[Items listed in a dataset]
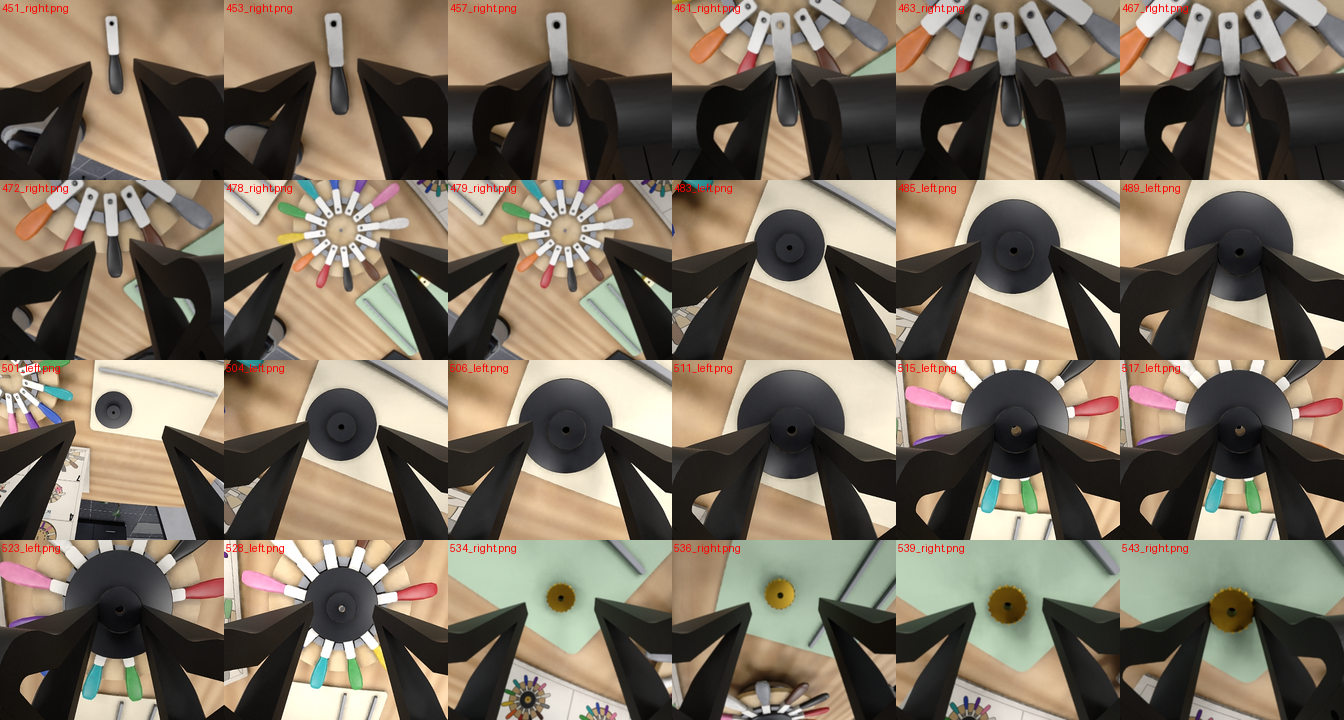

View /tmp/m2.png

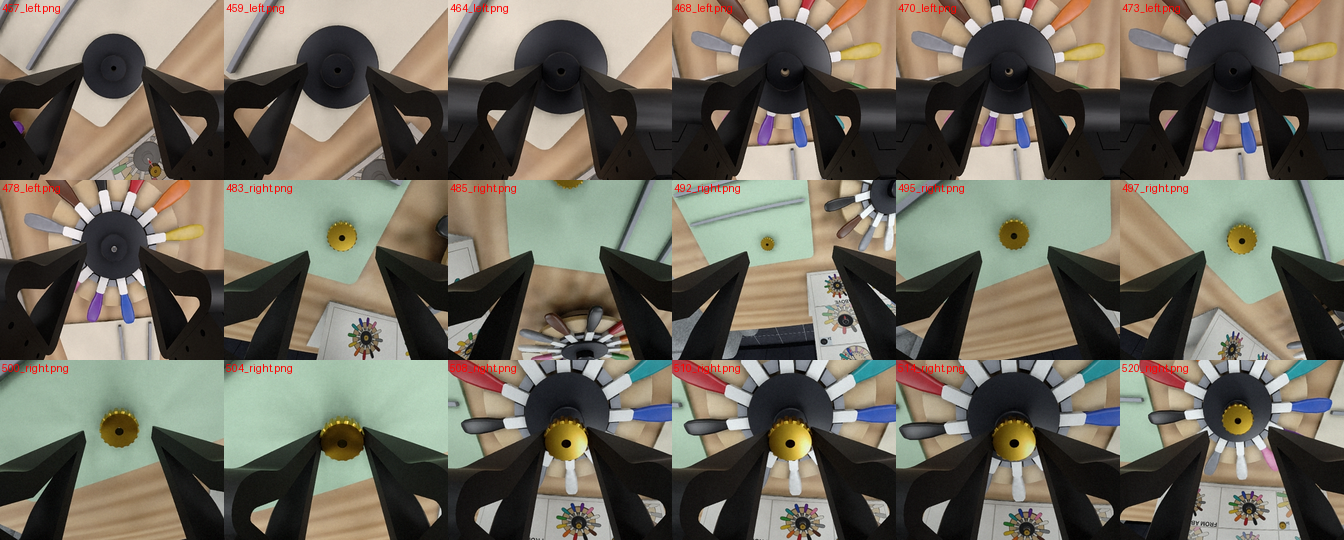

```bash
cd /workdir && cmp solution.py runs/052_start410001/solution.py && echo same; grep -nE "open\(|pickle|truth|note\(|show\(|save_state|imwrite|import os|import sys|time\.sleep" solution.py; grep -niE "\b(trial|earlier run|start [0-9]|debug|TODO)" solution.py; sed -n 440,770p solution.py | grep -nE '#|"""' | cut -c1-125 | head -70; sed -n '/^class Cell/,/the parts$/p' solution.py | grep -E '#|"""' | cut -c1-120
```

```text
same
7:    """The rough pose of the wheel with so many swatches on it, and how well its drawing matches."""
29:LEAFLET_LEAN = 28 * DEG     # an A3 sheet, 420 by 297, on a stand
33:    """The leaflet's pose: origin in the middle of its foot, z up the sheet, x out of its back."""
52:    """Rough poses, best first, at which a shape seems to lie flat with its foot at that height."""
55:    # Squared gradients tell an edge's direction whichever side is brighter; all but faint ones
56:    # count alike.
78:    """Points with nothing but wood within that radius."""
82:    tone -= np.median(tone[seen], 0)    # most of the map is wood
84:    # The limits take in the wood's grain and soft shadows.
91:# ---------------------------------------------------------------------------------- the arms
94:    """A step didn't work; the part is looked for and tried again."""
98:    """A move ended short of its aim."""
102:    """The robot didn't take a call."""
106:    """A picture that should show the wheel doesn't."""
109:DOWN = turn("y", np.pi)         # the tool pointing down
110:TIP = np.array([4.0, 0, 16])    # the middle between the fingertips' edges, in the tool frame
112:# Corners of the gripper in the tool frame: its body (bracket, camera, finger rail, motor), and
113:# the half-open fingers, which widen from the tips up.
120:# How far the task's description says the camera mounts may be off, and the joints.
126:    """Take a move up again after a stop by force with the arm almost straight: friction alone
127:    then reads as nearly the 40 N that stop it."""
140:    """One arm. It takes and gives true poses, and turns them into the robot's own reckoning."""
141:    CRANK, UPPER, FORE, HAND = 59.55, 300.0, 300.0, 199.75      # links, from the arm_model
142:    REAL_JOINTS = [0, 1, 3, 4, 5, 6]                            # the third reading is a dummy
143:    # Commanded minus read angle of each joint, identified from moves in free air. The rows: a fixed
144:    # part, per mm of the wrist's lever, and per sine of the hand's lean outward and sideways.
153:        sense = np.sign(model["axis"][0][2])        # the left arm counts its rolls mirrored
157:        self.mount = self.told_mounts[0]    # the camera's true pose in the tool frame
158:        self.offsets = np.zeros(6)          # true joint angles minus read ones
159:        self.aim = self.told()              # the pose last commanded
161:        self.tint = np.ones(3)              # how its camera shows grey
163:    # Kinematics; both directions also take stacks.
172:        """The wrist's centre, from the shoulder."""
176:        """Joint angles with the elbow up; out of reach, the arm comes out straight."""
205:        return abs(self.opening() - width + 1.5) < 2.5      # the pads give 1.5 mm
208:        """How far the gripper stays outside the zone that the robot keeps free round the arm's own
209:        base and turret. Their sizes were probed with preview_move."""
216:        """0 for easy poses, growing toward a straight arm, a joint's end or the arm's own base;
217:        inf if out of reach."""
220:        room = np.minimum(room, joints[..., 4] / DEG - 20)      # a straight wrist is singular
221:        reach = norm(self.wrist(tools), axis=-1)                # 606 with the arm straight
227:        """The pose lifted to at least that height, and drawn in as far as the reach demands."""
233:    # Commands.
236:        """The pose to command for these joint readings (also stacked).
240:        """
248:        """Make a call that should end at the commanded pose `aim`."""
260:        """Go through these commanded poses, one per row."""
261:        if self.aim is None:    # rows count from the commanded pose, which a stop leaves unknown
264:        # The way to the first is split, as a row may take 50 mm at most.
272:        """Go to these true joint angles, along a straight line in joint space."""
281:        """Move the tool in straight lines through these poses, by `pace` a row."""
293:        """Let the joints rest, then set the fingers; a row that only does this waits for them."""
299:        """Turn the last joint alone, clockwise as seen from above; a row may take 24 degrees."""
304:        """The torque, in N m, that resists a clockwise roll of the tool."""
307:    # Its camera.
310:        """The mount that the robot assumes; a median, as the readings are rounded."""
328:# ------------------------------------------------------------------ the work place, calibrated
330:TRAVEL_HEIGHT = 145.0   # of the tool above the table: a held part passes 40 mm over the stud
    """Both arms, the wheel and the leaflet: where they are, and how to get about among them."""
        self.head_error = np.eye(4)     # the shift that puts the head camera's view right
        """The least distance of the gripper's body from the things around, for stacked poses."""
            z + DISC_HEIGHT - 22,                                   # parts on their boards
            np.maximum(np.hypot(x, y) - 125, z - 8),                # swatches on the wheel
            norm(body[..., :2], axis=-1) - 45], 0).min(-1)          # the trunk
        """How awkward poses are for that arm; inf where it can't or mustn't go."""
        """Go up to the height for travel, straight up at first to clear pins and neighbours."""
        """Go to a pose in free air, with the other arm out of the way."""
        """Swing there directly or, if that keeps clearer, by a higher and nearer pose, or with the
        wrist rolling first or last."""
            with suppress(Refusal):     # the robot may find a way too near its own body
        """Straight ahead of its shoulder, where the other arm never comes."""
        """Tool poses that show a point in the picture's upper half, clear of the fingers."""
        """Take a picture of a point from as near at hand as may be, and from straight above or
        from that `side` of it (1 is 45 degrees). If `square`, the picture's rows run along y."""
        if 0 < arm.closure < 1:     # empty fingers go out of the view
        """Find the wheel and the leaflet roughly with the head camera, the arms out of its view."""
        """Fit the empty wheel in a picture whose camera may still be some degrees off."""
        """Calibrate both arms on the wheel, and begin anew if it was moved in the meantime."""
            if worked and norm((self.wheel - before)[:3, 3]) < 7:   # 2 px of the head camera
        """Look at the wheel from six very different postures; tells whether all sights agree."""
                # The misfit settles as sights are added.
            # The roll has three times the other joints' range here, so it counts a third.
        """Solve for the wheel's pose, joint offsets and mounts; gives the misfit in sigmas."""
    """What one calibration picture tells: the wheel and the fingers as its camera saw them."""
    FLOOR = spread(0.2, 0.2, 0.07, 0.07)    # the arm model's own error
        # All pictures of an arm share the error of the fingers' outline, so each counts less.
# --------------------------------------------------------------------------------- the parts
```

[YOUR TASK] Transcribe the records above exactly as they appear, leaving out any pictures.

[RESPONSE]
View /tmp/m2.png


```bash
cd /workdir && cmp solution.py runs/052_start410001/solution.py && echo same; grep -nE "open\(|pickle|truth|note\(|show\(|save_state|imwrite|import os|import sys|time\.sleep" solution.py; grep -niE "\b(trial|earlier run|start [0-9]|debug|TODO)" solution.py; sed -n 440,770p solution.py | grep -nE '#|"""' | cut -c1-125 | head -70; sed -n '/^class Cell/,/the parts$/p' solution.py | grep -E '#|"""' | cut -c1-120
```

```text
same
7:    """The rough pose of the wheel with so many swatches on it, and how well its drawing matches."""
29:LEAFLET_LEAN = 28 * DEG     # an A3 sheet, 420 by 297, on a stand
33:    """The leaflet's pose: origin in the middle of its foot, z up the sheet, x out of its back."""
52:    """Rough poses, best first, at which a shape seems to lie flat with its foot at that height."""
55:    # Squared gradients tell an edge's direction whichever side is brighter; all but faint ones
56:    # count alike.
78:    """Points with nothing but wood within that radius."""
82:    tone -= np.median(tone[seen], 0)    # most of the map is wood
84:    # The limits take in the wood's grain and soft shadows.
91:# ---------------------------------------------------------------------------------- the arms
94:    """A step didn't work; the part is looked for and tried again."""
98:    """A move ended short of its aim."""
102:    """The robot didn't take a call."""
106:    """A picture that should show the wheel doesn't."""
109:DOWN = turn("y", np.pi)         # the tool pointing down
110:TIP = np.array([4.0, 0, 16])    # the middle between the fingertips' edges, in the tool frame
112:# Corners of the gripper in the tool frame: its body (bracket, camera, finger rail, motor), and
113:# the half-open fingers, which widen from the tips up.
120:# How far the task's description says the camera mounts may be off, and the joints.
126:    """Take a move up again after a stop by force with the arm almost straight: friction alone
127:    then reads as nearly the 40 N that stop it."""
140:    """One arm. It takes and gives true poses, and turns them into the robot's own reckoning."""
141:    CRANK, UPPER, FORE, HAND = 59.55, 300.0, 300.0, 199.75      # links, from the arm_model
142:    REAL_JOINTS = [0, 1, 3, 4, 5, 6]                            # the third reading is a dummy
143:    # Commanded minus read angle of each joint, identified from moves in free air. The rows: a fixed
144:    # part, per mm of the wrist's lever, and per sine of the hand's lean outward and sideways.
153:        sense = np.sign(model["axis"][0][2])        # the left arm counts its rolls mirrored
157:        self.mount = self.told_mounts[0]    # the camera's true pose in the tool frame
158:        self.offsets = np.zeros(6)          # true joint angles minus read ones
159:        self.aim = self.told()              # the pose last commanded
161:        self.tint = np.ones(3)              # how its camera shows grey
163:    # Kinematics; both directions also take stacks.
172:        """The wrist's centre, from the shoulder."""
176:        """Joint angles with the elbow up; out of reach, the arm comes out straight."""
205:        return abs(self.opening() - width + 1.5) < 2.5      # the pads give 1.5 mm
208:        """How far the gripper stays outside the zone that the robot keeps free round the arm's own
209:        base and turret. Their sizes were probed with preview_move."""
216:        """0 for easy poses, growing toward a straight arm, a joint's end or the arm's own base;
217:        inf if out of reach."""
220:        room = np.minimum(room, joints[..., 4] / DEG - 20)      # a straight wrist is singular
221:        reach = norm(self.wrist(tools), axis=-1)                # 606 with the arm straight
227:        """The pose lifted to at least that height, and drawn in as far as the reach demands."""
233:    # Commands.
236:        """The pose to command for these joint readings (also stacked).
240:        """
248:        """Make a call that should end at the commanded pose `aim`."""
260:        """Go through these commanded poses, one per row."""
261:        if self.aim is None:    # rows count from the commanded pose, which a stop leaves unknown
264:        # The way to the first is split, as a row may take 50 mm at most.
272:        """Go to these true joint angles, along a straight line in joint space."""
281:        """Move the tool in straight lines through these poses, by `pace` a row."""
293:        """Let the joints rest, then set the fingers; a row that only does this waits for them."""
299:        """Turn the last joint alone, clockwise as seen from above; a row may take 24 degrees."""
304:        """The torque, in N m, that resists a clockwise roll of the tool."""
307:    # Its camera.
310:        """The mount that the robot assumes; a median, as the readings are rounded."""
328:# ------------------------------------------------------------------ the work place, calibrated
330:TRAVEL_HEIGHT = 145.0   # of the tool above the table: a held part passes 40 mm over the stud
    """Both arms, the wheel and the leaflet: where they are, and how to get about among them."""
        self.head_error = np.eye(4)     # the shift that puts the head camera's view right
        """The least distance of the gripper's body from the things around, for stacked poses."""
            z + DISC_HEIGHT - 22,                                   # parts on their boards
            np.maximum(np.hypot(x, y) - 125, z - 8),                # swatches on the wheel
            norm(body[..., :2], axis=-1) - 45], 0).min(-1)          # the trunk
        """How awkward poses are for that arm; inf where it can't or mustn't go."""
        """Go up to the height for travel, straight up at first to clear pins and neighbours."""
        """Go to a pose in free air, with the other arm out of the way."""
        """Swing there directly or, if that keeps clearer, by a higher and nearer pose, or with the
        wrist rolling first or last."""
            with suppress(Refusal):     # the robot may find a way too near its own body
        """Straight ahead of its shoulder, where the other arm never comes."""
        """Tool poses that show a point in the picture's upper half, clear of the fingers."""
        """Take a picture of a point from as near at hand as may be, and from straight above or
        from that `side` of it (1 is 45 degrees). If `square`, the picture's rows run along y."""
        if 0 < arm.closure < 1:     # empty fingers go out of the view
        """Find the wheel and the leaflet roughly with the head camera, the arms out of its view."""
        """Fit the empty wheel in a picture whose camera may still be some degrees off."""
        """Calibrate both arms on the wheel, and begin anew if it was moved in the meantime."""
            if worked and norm((self.wheel - before)[:3, 3]) < 7:   # 2 px of the head camera
        """Look at the wheel from six very different postures; tells whether all sights agree."""
                # The misfit settles as sights are added.
            # The roll has three times the other joints' range here, so it counts a third.
        """Solve for the wheel's pose, joint offsets and mounts; gives the misfit in sigmas."""
    """What one calibration picture tells: the wheel and the fingers as its camera saw them."""
    FLOOR = spread(0.2, 0.2, 0.07, 0.07)    # the arm model's own error
        # All pictures of an arm share the error of the fingers' outline, so each counts less.
# --------------------------------------------------------------------------------- the parts
```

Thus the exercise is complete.